Friday, July 5, 2013

Lots of missing: this time, this year

It's been over a year since the last post! Let's jump right in.
Hampshire College.
Located in Amherst, MA, this private liberal arts school boasts a student body of about 1,500. The college was founded around the late 60s/early 70s time, and is earnest in its approach to providing an education that seems even more pseudo-hippie than Bard. I could point fun and say "no grades? what are you even doing there you liberal yuppies?" But I went to a small, private, 'liberal' school too. Who am I to judge? And for real- this school is in the Five College consortium, giving their students access to Amherst, Mt. Holyoke, and Smith Colleges, and the University of Massachusetts at Amherst. Who here is going to say that isn't a pretty good deal?

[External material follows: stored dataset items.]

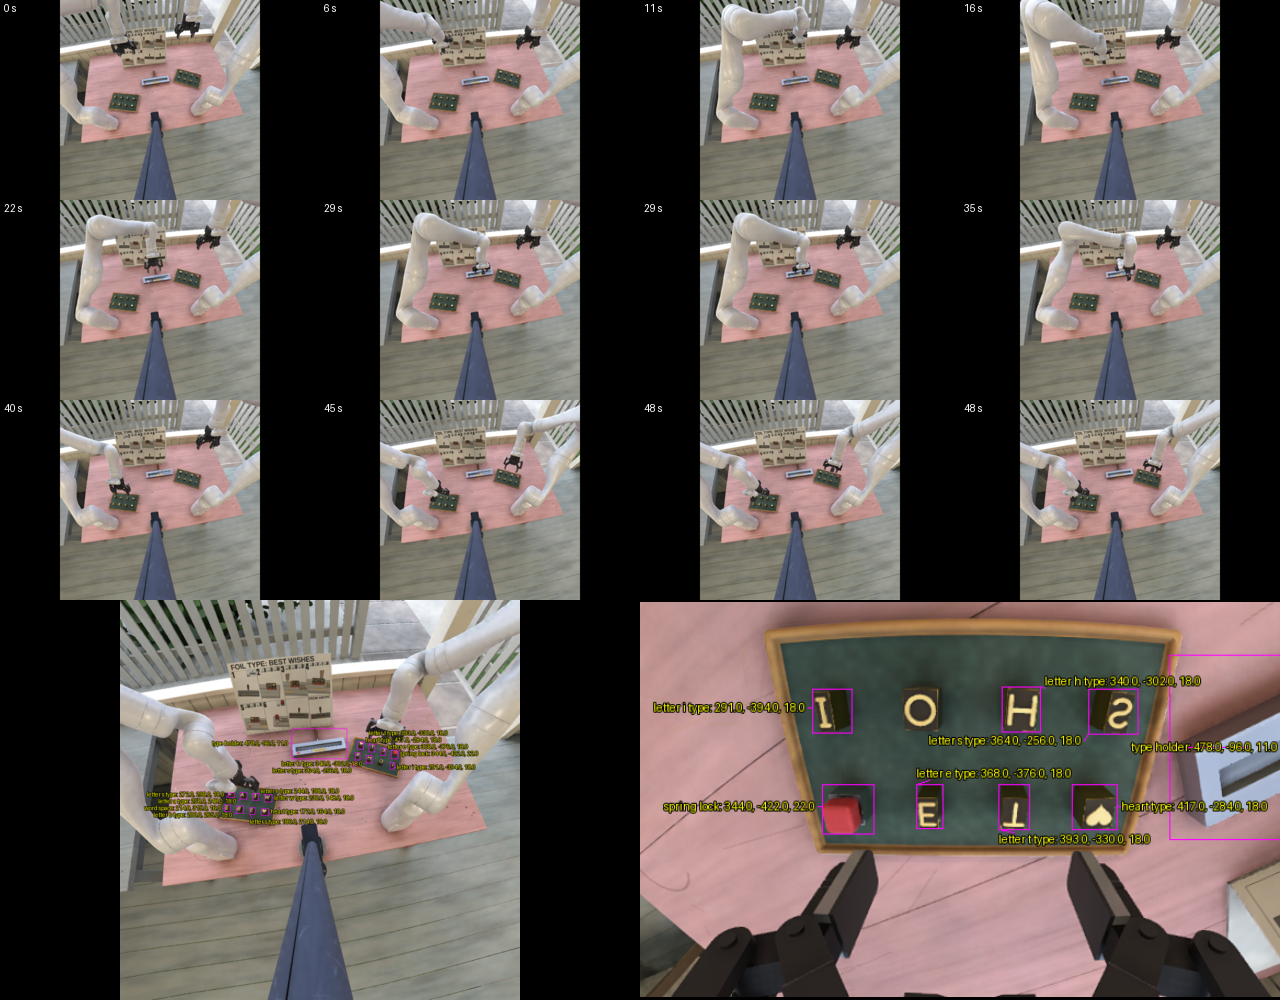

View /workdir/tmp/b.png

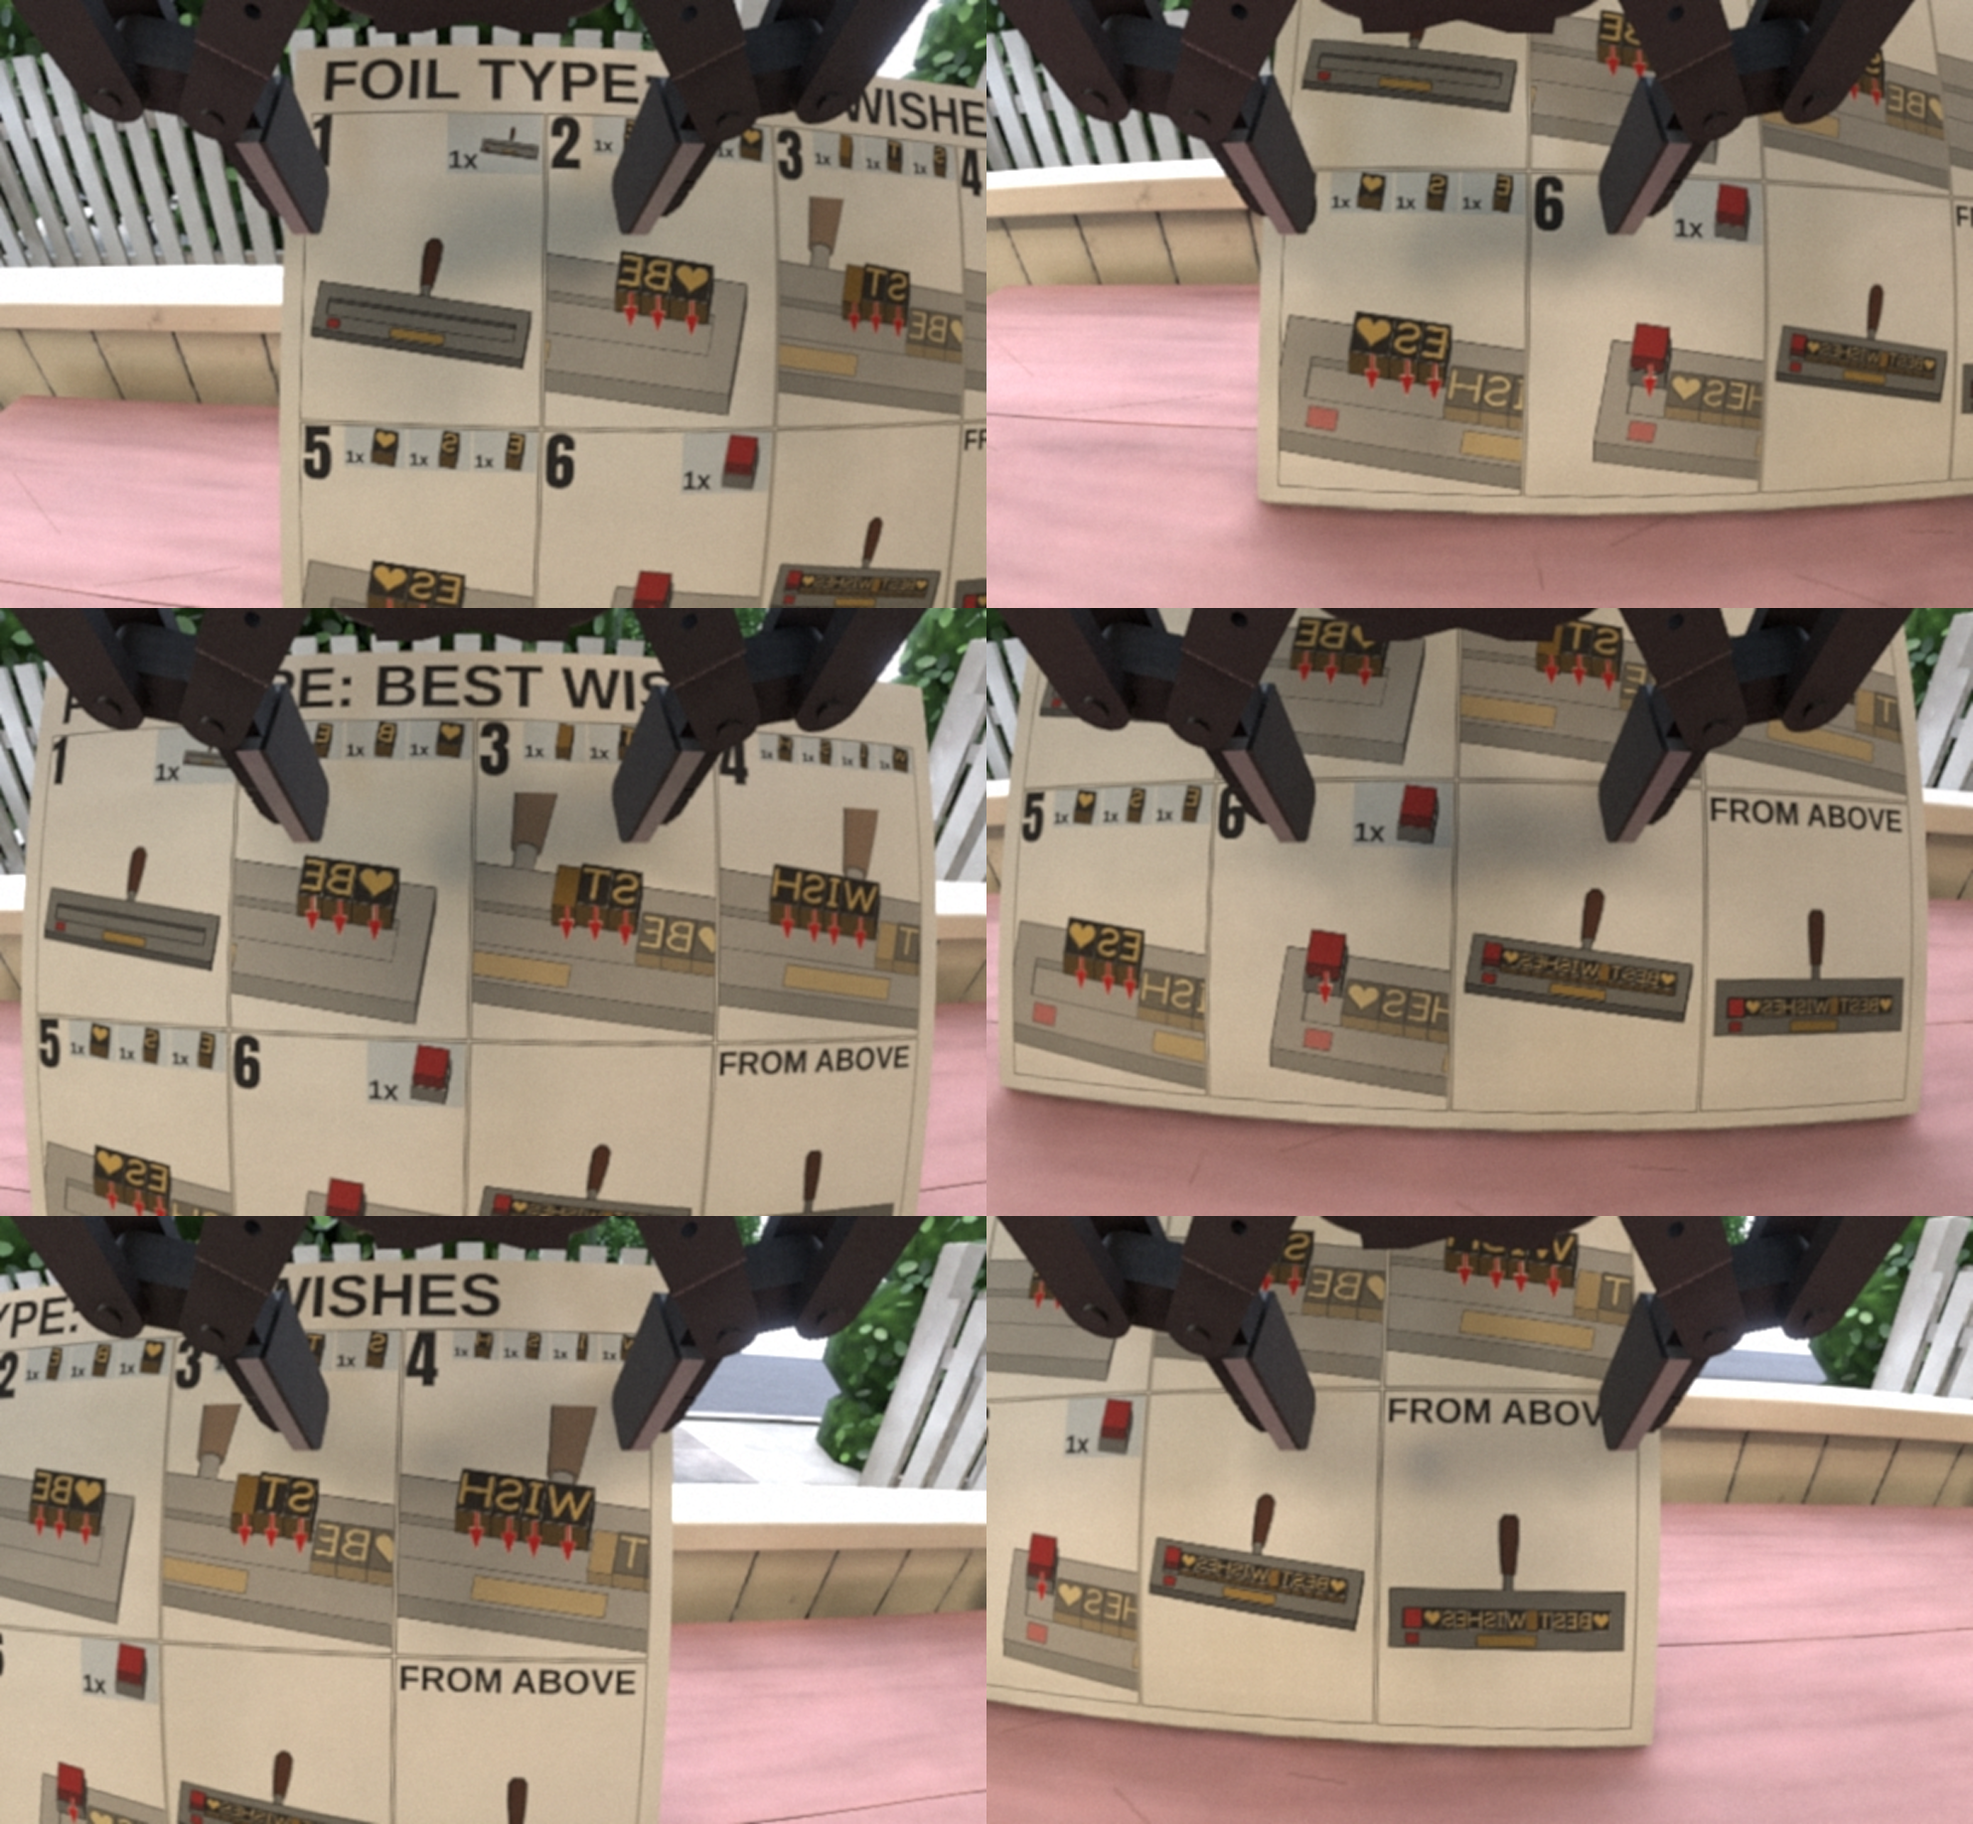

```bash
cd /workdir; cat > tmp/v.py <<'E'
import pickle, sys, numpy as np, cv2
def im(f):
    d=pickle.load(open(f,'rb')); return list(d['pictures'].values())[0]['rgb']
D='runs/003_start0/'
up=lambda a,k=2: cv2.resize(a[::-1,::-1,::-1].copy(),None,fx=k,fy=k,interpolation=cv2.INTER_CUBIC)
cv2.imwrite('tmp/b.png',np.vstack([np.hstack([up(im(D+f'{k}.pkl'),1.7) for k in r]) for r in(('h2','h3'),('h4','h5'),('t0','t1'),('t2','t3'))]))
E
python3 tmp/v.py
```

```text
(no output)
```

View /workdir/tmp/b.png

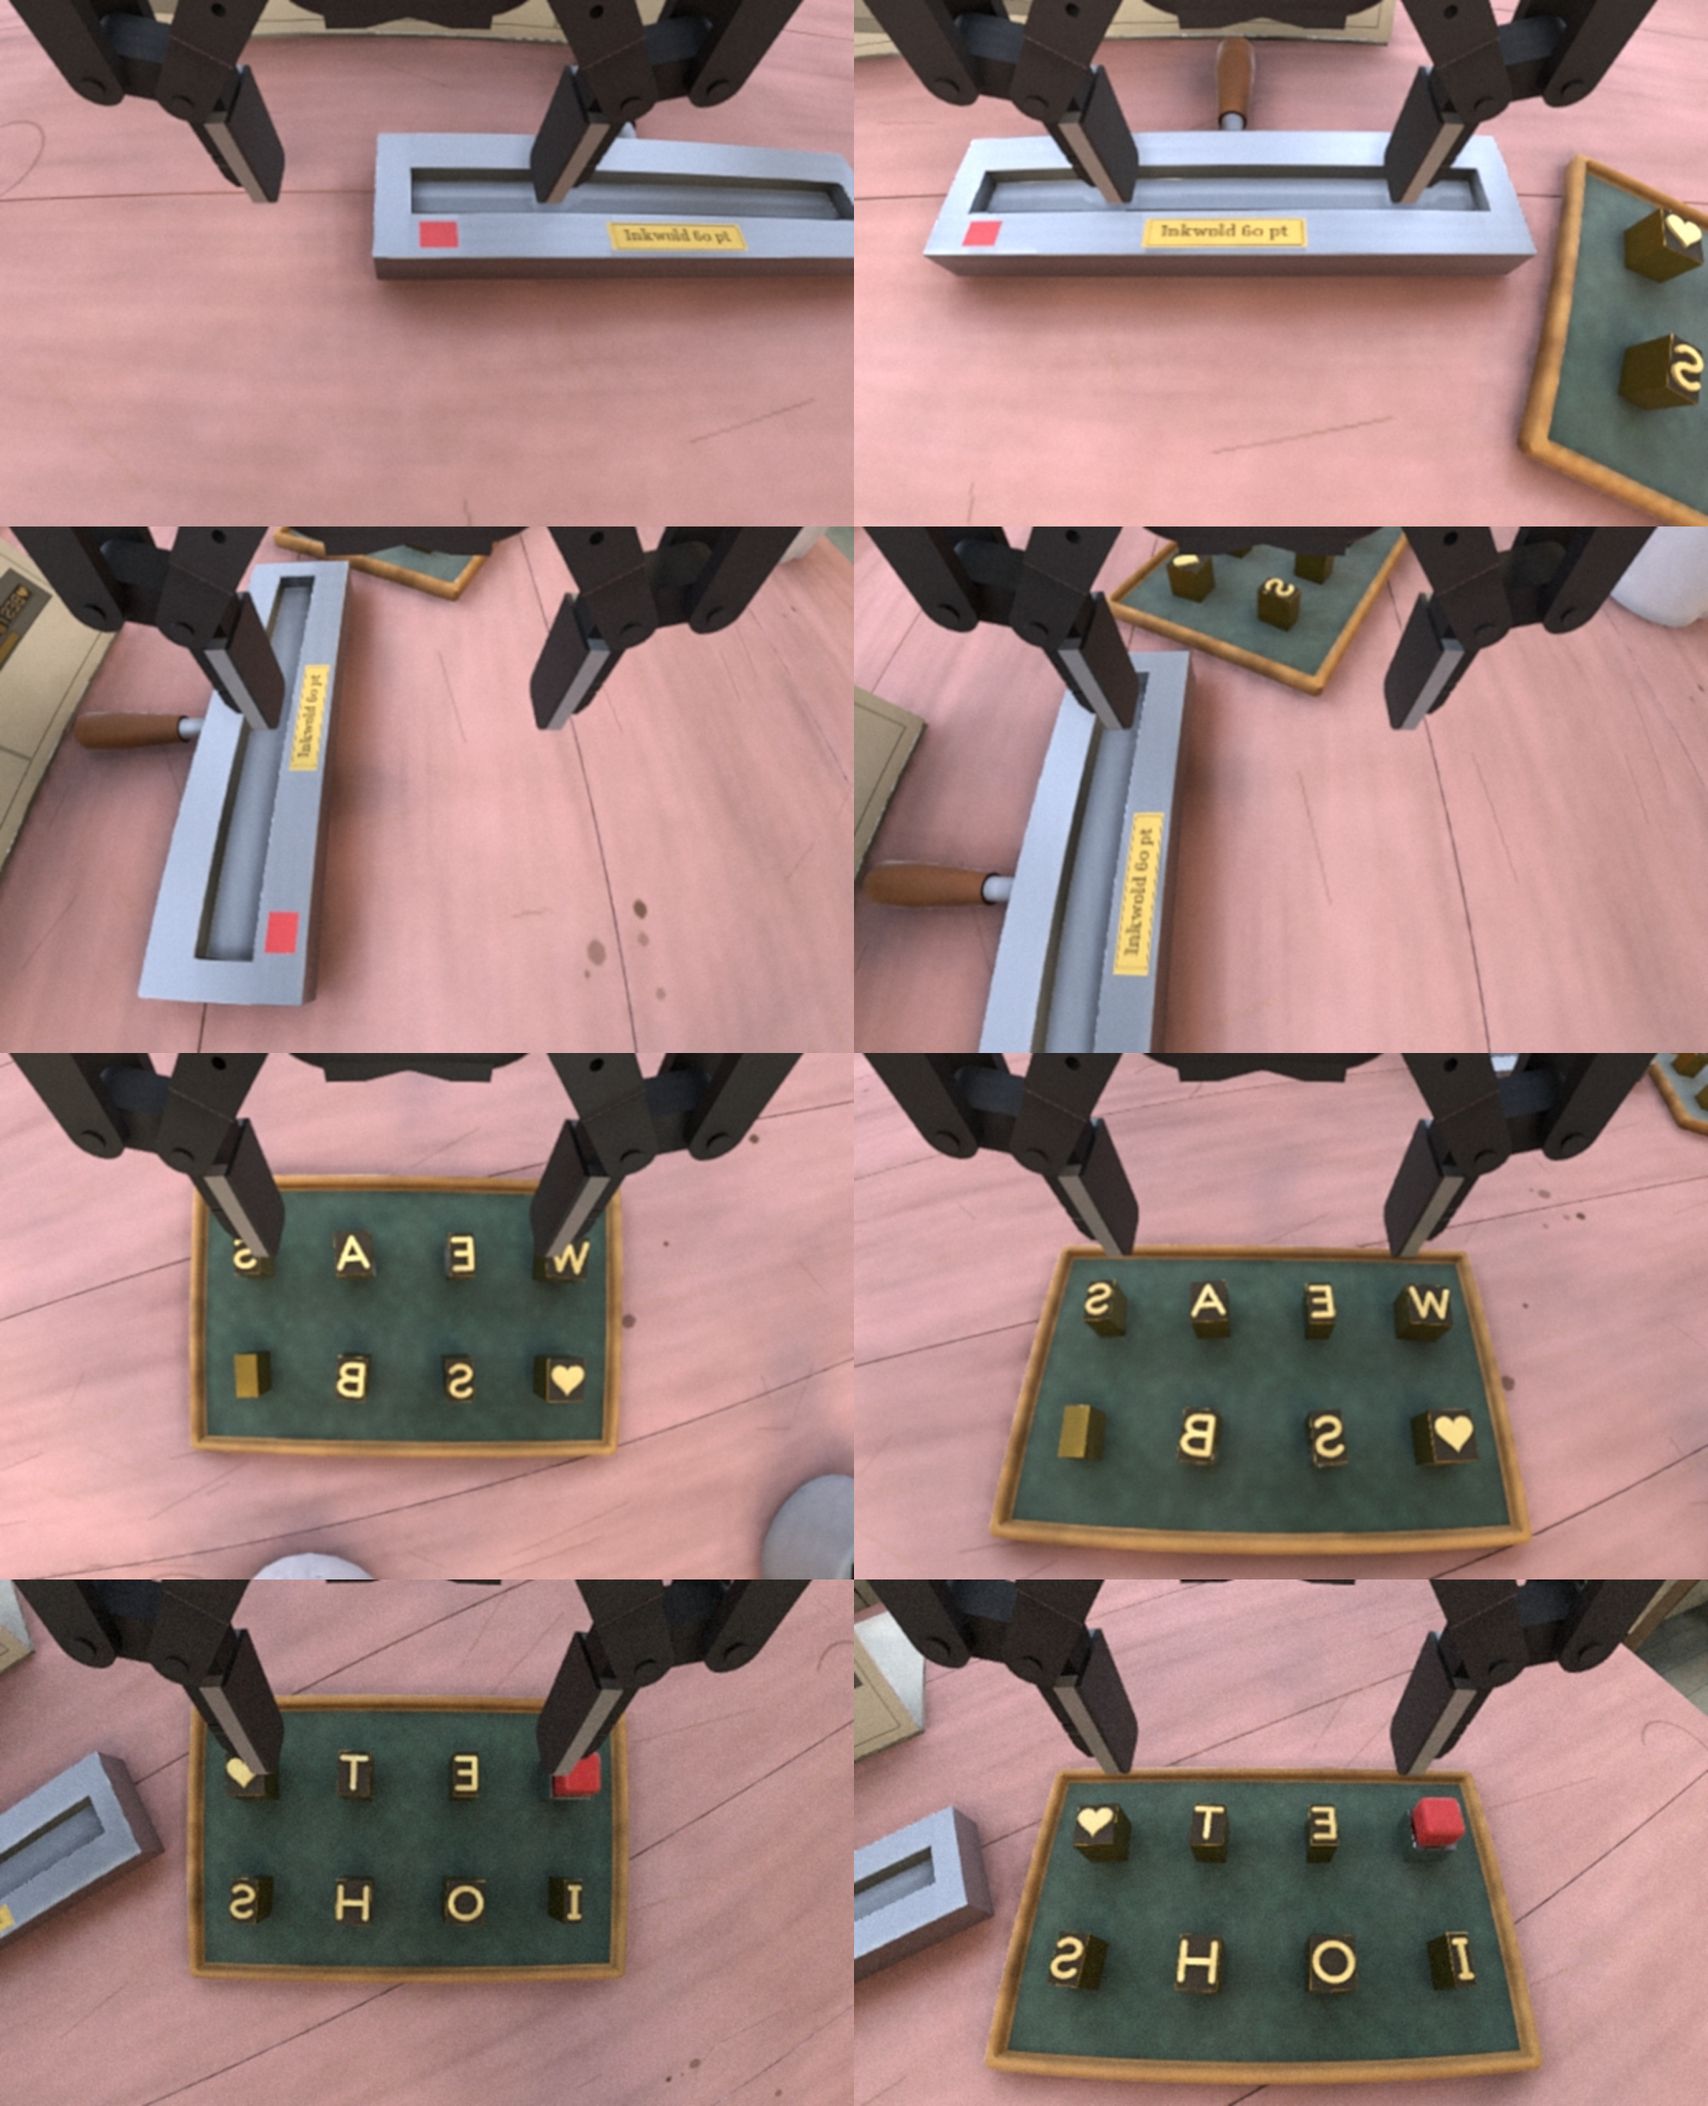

Sit down Claremont Consortium.
And onwards to the point:
location: Hampshire college, 2013

Back in April, Hampshire is hosting a conference run by Civil Liberties and Public Policy. Oh, you want to know about them? The Civil Liberties and Public Policy Program (CLPP) functions to to help smash the state and end patriarchy! Well, actually they educate and train leaders and activists on issues of reproductive rights and health, and social economic justice. Developing in the wake of Reagan-era enti-abortion pressure and right-wing attacks, CLPP emerged to engage students in activism and social justice.
Does anyone care about Hampshire stats or just another picture of weave? Whatever, you're getting a little bit of everything today. It's been a while!
Based on numbers provided by Hampshire's admissions website, the teacher to student ratio is 12:1. Neat, good size. That's small, so lots of attention. Ok, what's next? Some of the same idea- average class size is 18. Next? Students of color: 18%; International students: 6%. That's it. Those are all of statistics. It can't always be a priority to break down racial or ethnic diversity- or am I saying that because I am perceived as a mainstream looking young person (read: looking pretty white). The percentage of white students isn't listed because it's assumed that the school is going to be primarily white and, in my experience, probably female-bodied or woman-identifying. For more perspective, Amherst Massachusetts is also primarily white, female, and middle class as well.
But even I can't stay angry about everything all the time. This conference looked like an incredible event that deserves a shout out and praise. Diversity is always a photo opportunity (remember I went to a small liberal arts school, so I know this to be fact), but it doesn't feel contrived coming from the 2013 CLPP conference. I can't say more because I wasn't there, but I feel empowered just looking at the website and watching video clips.
More power to an institution like Hampshire if they provide a space that is safe, inclusive, empowering, and productive for this conference to take place. And love to the CLPP for bringing "over a thousand activists, students, academics, and professionals from 132 campuses and 260 organizations" together for the weekend.
And for serious readers of this kind of activism, it gets better. According to more info stuffed in the conference's website, the following things were provided: childcare, scent-free environments for those with chemical sensitivities, non-discriminatory bathrooms, wheel chair accessibility, ASL translators, and all-inclusive meal options. To help with funding, they provided help for fundraising campaigns and opportunities to apply for transportation and housing stipends. Aid with funding is monumental  in order to prevent the exclusion of activists on the basis of economic status. Dialogue is strengthened.
I hope too much synthetic hair wasn't lost at this conference.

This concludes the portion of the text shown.